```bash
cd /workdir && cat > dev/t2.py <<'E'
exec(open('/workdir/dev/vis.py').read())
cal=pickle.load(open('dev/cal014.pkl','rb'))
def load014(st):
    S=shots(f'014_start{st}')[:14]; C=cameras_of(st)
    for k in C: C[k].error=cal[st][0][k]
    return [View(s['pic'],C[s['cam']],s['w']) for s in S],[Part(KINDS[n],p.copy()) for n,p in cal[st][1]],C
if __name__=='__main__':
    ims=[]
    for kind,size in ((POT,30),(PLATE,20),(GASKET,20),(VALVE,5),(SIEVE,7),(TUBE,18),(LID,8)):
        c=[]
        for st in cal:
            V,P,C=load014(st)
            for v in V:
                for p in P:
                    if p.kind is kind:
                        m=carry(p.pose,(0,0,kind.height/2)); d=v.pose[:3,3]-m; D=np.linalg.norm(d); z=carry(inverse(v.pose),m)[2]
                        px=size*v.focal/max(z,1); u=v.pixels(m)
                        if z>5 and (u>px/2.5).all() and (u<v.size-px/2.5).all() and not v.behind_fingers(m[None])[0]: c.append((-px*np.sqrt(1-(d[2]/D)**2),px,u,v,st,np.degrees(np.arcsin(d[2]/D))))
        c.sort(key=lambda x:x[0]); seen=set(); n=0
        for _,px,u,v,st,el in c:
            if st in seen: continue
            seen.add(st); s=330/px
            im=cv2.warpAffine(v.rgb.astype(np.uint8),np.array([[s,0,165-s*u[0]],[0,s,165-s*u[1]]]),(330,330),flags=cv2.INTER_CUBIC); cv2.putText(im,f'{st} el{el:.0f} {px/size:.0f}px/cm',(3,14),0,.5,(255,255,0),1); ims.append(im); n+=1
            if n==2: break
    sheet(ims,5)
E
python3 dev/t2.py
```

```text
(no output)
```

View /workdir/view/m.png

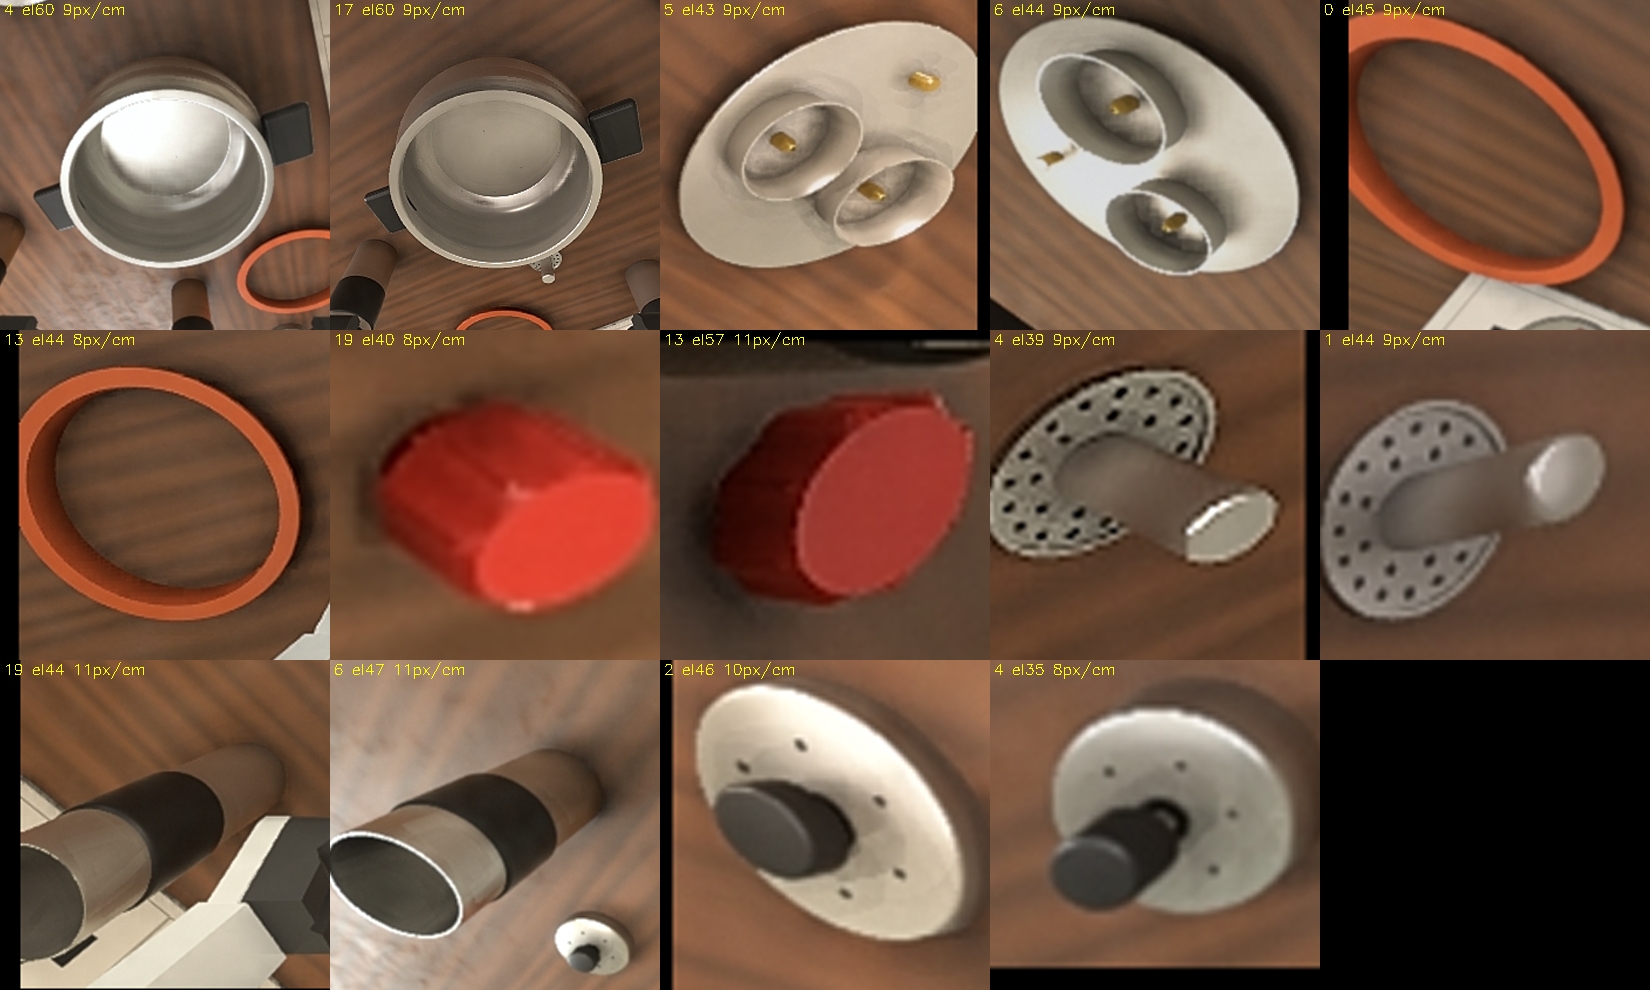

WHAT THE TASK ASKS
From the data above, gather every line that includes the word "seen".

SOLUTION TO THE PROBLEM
        c.sort(key=lambda x:x[0]); seen=set(); n=0
            if st in seen: continue
            seen.add(st); s=330/px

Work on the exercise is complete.